First of all she must become again a heresy towards Europe and European secular, antidivine civilisation, just as she was a heresy towards the theocratic Israel and semi-theocratic Greece and Rome. Theoretically, she must stick to Theocracy, historically, to Christocracy, and practically to Sanctocracy. She must loose herself from all the chains binding her either to the chariot of any dynasty or of any oligarch or president, or whatever political denomination it may be, and insist upon the Holy Wisdom to lead humanity. It ought to be absolutely indifferent to the Church what political denomination, or social creed, or institutional shape a human society shall have as long as this is founded upon any other ideal but saintliness. The Church ought to know only two denominations—politics and social life, inter-human as well as international and inter racial-racial relations in trade and business, in education and family life—i.e. saintliness and unsaintliness.
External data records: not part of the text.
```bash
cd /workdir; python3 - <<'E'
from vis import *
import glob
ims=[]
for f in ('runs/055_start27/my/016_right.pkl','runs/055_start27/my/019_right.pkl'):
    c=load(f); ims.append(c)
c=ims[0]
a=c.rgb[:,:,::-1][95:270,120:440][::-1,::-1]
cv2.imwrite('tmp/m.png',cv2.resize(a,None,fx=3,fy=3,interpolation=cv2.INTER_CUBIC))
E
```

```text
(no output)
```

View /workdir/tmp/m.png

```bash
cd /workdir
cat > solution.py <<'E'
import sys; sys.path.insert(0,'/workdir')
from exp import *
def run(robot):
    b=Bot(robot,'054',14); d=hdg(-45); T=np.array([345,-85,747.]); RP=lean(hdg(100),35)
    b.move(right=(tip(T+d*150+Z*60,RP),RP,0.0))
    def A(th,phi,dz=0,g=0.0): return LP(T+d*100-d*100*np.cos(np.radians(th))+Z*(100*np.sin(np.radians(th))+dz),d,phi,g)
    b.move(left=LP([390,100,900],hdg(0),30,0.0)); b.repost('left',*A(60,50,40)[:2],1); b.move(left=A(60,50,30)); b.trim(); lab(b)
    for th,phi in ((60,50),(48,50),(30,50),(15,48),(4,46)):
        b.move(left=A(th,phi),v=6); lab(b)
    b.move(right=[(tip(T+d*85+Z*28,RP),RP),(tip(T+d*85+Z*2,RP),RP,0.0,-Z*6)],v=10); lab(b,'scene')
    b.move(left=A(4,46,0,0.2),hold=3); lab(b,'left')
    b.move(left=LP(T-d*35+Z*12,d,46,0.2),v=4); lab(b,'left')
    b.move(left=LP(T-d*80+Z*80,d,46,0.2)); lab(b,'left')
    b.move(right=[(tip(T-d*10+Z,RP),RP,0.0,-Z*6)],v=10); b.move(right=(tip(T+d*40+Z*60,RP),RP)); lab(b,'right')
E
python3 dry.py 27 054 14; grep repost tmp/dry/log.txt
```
If you ask what saintliness ought to mean, Christianity has not to argue but to show you the saintliness in the flesh. Christ the saintly Lord, St Paul and St John, Polycarp and Leo, Patrick and Francis, Sergius and Zosim, St Theresa and hundreds of other saints. And if somebody thinks still that a few thousands of Christian saints are not a sufficient argument to show that saintliness is practicable, then the Church has still not to give her ideal up and to take as her ideal thousands of great and small Napoleons and Bismarcks, and Goethes and Spencers, or Medics and Cromwells or Kaisers and Kings—no, in the latter case it would be much nicer for the Church to point out the saintly men outside of Christian walls, like St Hermes and St Pythagoras, or St Krishna and St Buddha, or St Lao-Tse and St Confucius, or St Zoroaster and St Abu-Bekr. Better even is unbaptised saintliness than baptised earthliness.

Saintliness includes goodness and sacrifice, and excludes all the earthly impure spirits of selfishness, pride, quarrels and conquests. Therefore, when the Church returns to her fundamental ideal, she will return to her elementary simplicity in which she was so powerful as to move mountains and empires and hearts at the beginning of her history. That is what the world needs now just as much as it needs air and light, i.e. an elementary spiritual power by which it could be moved, cleared up, purified and brought out of its chaos to a solid and beautiful construction.